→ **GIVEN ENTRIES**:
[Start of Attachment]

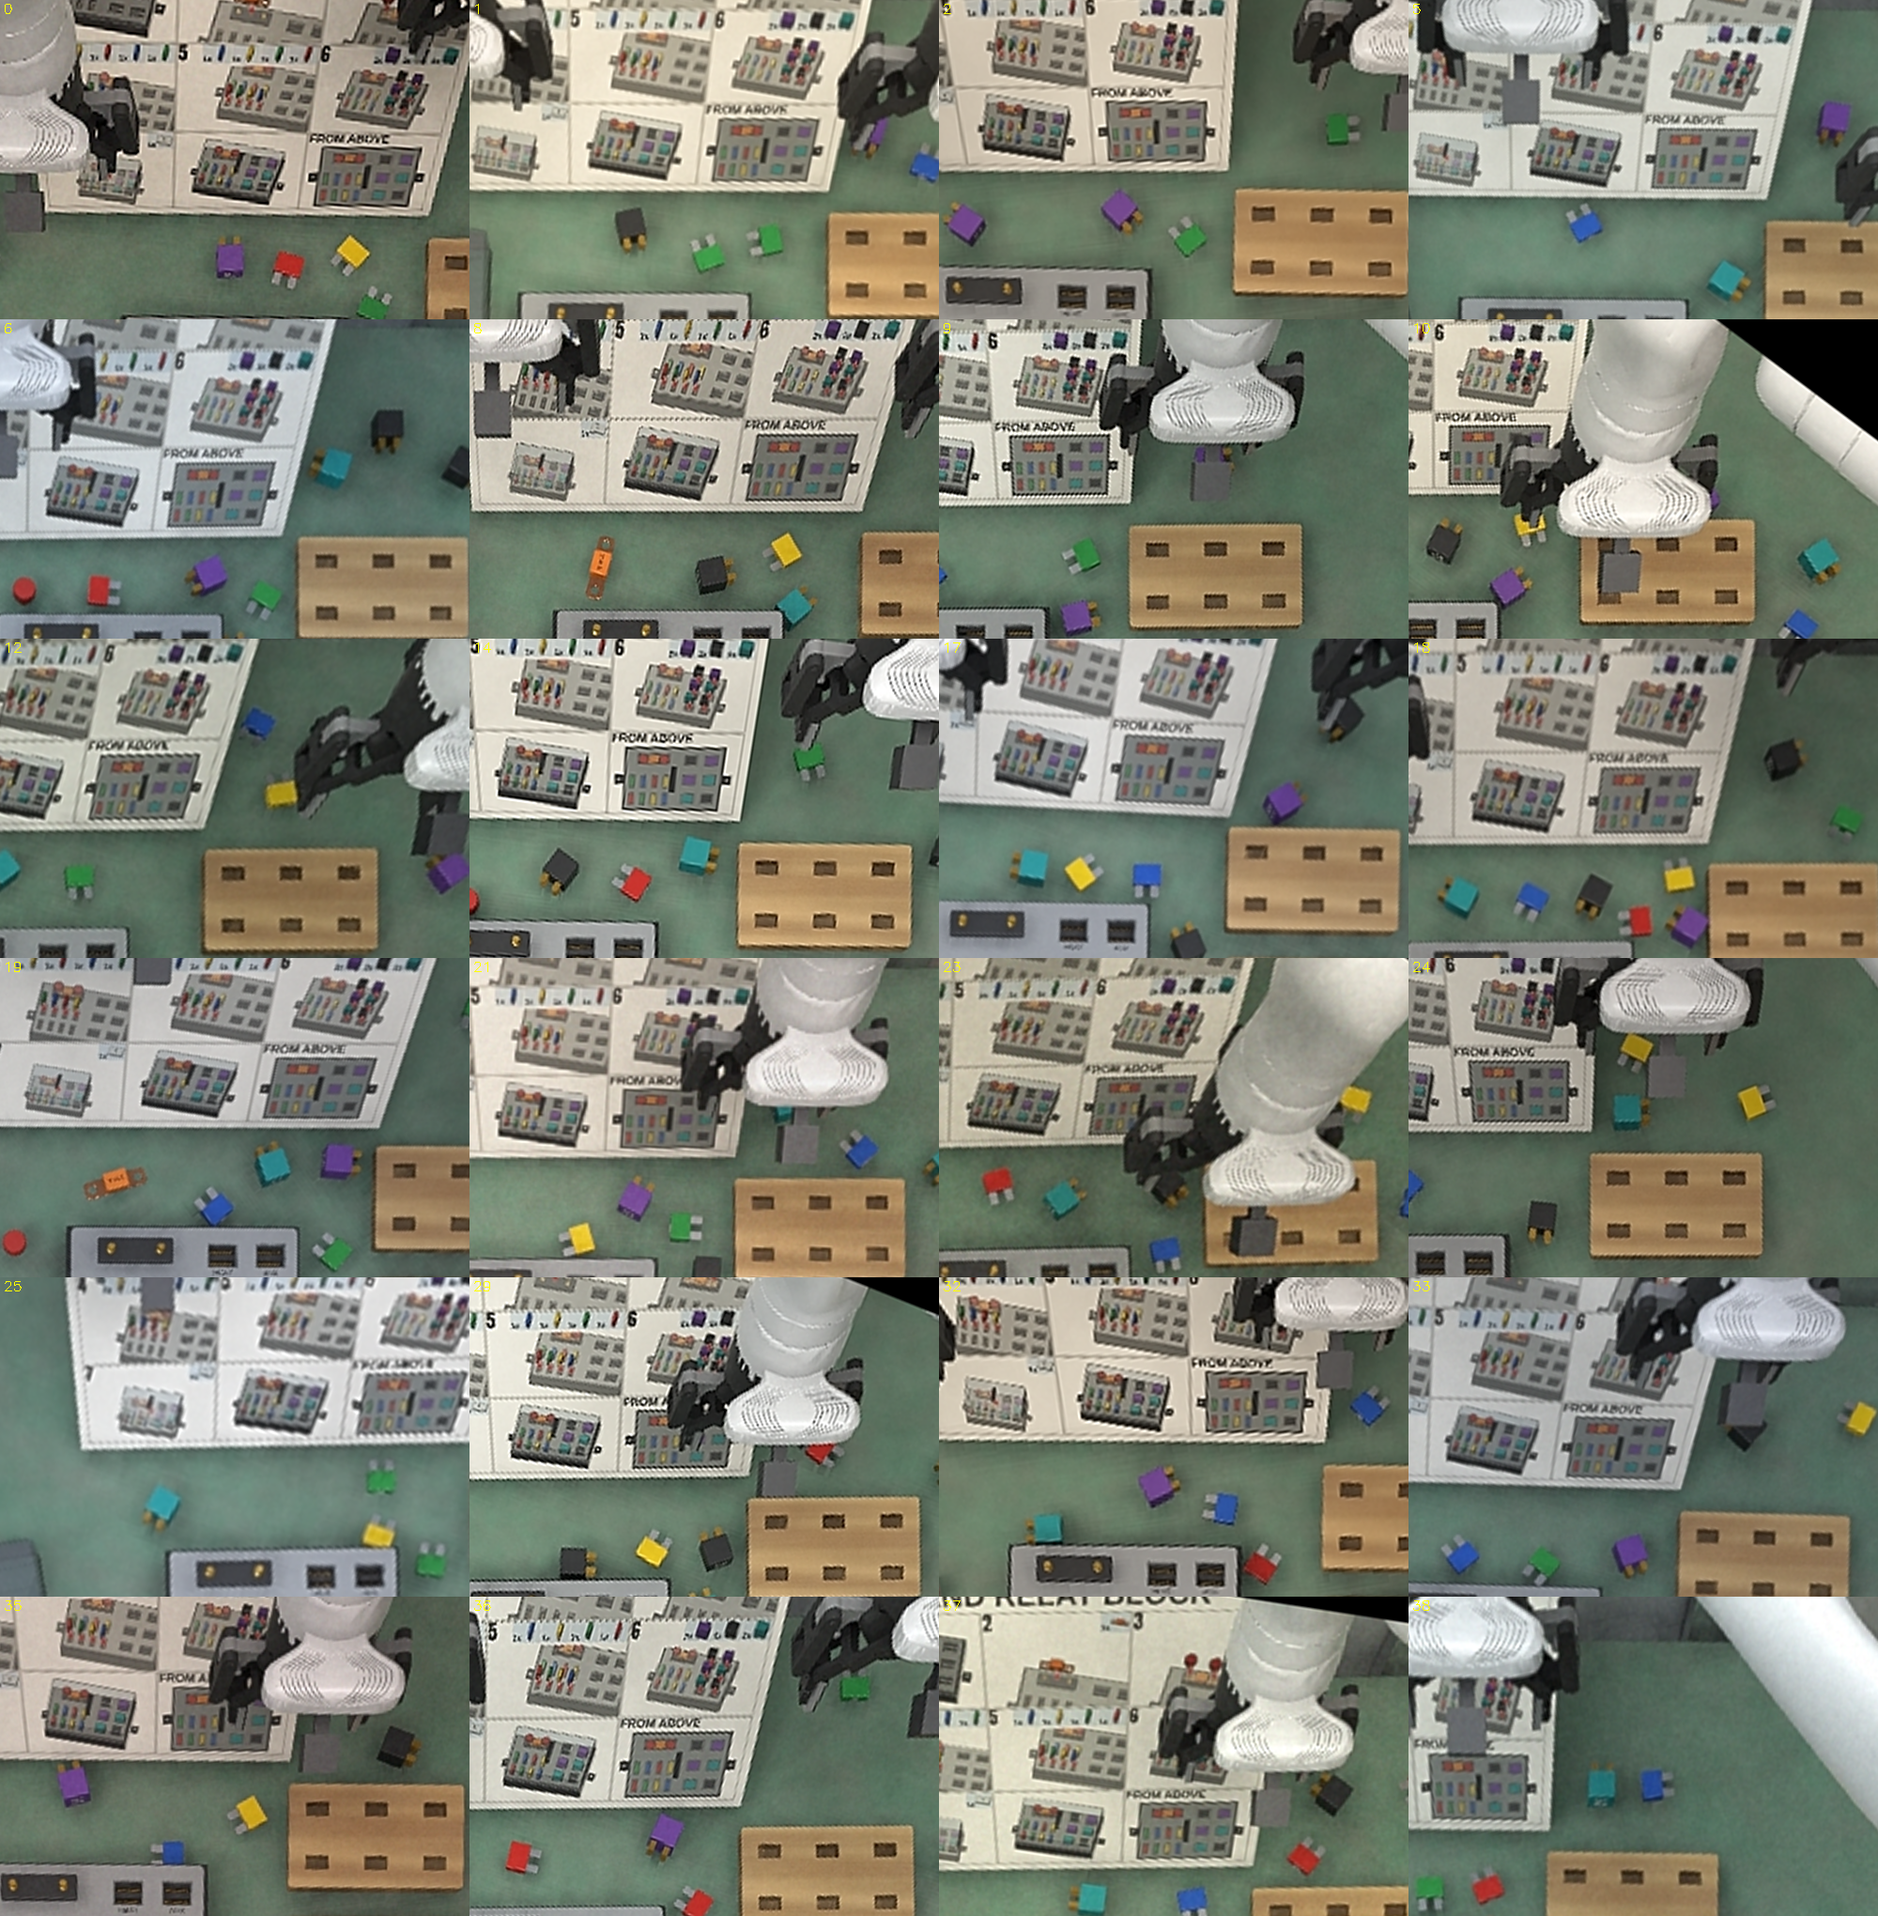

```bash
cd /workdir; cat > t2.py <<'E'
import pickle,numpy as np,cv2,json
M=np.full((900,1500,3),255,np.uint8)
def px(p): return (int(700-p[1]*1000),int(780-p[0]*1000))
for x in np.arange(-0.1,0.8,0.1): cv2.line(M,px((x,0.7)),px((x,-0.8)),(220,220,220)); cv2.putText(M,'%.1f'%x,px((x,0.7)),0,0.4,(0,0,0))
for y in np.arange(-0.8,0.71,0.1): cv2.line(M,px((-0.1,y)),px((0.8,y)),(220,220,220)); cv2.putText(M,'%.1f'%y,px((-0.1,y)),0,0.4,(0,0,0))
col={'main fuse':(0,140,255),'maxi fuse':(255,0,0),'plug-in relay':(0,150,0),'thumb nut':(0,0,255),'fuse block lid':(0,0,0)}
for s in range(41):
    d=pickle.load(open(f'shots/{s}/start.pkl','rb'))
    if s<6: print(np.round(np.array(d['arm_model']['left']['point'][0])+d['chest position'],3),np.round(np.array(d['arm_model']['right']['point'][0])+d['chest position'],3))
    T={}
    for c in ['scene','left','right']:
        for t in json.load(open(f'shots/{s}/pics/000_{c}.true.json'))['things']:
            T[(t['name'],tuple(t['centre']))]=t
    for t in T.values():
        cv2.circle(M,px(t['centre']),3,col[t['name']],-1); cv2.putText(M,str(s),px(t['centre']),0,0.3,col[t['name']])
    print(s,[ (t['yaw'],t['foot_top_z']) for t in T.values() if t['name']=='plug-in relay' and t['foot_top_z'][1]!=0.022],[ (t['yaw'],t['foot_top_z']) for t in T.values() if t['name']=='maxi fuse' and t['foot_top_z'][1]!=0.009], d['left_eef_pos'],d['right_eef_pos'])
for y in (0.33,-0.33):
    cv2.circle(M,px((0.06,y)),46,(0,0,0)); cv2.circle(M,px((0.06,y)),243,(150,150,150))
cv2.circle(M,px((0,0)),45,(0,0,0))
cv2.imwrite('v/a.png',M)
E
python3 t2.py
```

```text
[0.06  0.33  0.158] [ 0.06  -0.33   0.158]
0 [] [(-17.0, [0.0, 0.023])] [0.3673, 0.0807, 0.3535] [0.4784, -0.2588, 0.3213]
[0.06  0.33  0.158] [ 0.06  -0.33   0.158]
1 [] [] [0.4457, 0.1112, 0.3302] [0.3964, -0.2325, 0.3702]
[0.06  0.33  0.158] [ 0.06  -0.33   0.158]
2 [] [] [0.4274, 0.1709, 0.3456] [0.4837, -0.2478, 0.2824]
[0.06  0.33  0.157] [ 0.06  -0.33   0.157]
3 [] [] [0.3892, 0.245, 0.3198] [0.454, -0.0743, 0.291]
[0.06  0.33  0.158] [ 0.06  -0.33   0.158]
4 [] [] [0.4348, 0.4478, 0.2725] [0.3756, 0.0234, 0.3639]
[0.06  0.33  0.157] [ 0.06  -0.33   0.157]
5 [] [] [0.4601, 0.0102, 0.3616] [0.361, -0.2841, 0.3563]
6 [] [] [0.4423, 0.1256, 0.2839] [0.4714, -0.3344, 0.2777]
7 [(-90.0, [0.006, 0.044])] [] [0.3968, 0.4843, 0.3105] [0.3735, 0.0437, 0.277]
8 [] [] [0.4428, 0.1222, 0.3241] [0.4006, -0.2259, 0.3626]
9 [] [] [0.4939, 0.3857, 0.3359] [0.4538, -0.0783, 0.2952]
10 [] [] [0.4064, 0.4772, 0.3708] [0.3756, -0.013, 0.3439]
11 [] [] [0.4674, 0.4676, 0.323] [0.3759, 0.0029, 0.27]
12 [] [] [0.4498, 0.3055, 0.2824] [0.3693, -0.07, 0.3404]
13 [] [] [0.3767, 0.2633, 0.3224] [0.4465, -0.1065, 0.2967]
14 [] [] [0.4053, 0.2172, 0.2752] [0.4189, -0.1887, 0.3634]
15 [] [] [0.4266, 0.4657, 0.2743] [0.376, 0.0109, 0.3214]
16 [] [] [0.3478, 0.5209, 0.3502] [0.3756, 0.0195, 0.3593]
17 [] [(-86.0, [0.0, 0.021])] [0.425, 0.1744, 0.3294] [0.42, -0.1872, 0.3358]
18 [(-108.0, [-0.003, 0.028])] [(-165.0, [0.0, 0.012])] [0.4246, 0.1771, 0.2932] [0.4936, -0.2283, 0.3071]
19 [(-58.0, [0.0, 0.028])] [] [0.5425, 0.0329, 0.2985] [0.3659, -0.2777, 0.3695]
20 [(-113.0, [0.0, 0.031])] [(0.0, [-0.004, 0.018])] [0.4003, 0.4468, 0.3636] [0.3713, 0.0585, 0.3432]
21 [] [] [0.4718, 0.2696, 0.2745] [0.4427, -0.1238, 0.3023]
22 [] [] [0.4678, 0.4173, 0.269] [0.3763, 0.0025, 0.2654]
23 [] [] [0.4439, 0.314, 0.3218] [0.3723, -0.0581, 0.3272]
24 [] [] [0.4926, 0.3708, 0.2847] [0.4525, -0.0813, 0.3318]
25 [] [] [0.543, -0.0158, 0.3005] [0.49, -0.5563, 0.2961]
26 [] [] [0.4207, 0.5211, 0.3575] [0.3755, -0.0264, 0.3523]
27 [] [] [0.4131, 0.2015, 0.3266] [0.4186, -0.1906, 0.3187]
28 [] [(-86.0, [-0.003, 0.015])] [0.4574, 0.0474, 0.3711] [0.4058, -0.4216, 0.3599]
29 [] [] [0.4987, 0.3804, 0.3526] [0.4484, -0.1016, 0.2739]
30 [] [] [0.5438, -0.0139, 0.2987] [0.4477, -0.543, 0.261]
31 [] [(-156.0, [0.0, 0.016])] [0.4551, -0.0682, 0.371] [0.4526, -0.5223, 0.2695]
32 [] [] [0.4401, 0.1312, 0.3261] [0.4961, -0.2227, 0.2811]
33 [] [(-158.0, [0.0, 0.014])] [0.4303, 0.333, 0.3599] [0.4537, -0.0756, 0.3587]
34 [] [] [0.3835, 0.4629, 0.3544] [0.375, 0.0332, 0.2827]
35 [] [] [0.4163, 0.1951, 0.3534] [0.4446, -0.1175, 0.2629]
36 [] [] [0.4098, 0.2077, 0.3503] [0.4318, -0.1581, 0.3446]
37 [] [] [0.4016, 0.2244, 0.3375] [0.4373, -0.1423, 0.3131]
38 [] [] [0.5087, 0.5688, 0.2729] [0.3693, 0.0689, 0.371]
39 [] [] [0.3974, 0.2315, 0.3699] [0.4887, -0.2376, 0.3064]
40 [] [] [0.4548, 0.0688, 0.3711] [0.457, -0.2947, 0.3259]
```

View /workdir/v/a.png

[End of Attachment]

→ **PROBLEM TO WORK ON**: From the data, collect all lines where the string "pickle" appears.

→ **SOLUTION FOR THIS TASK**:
import pickle,numpy as np,cv2,json
    d=pickle.load(open(f'shots/{s}/start.pkl','rb'))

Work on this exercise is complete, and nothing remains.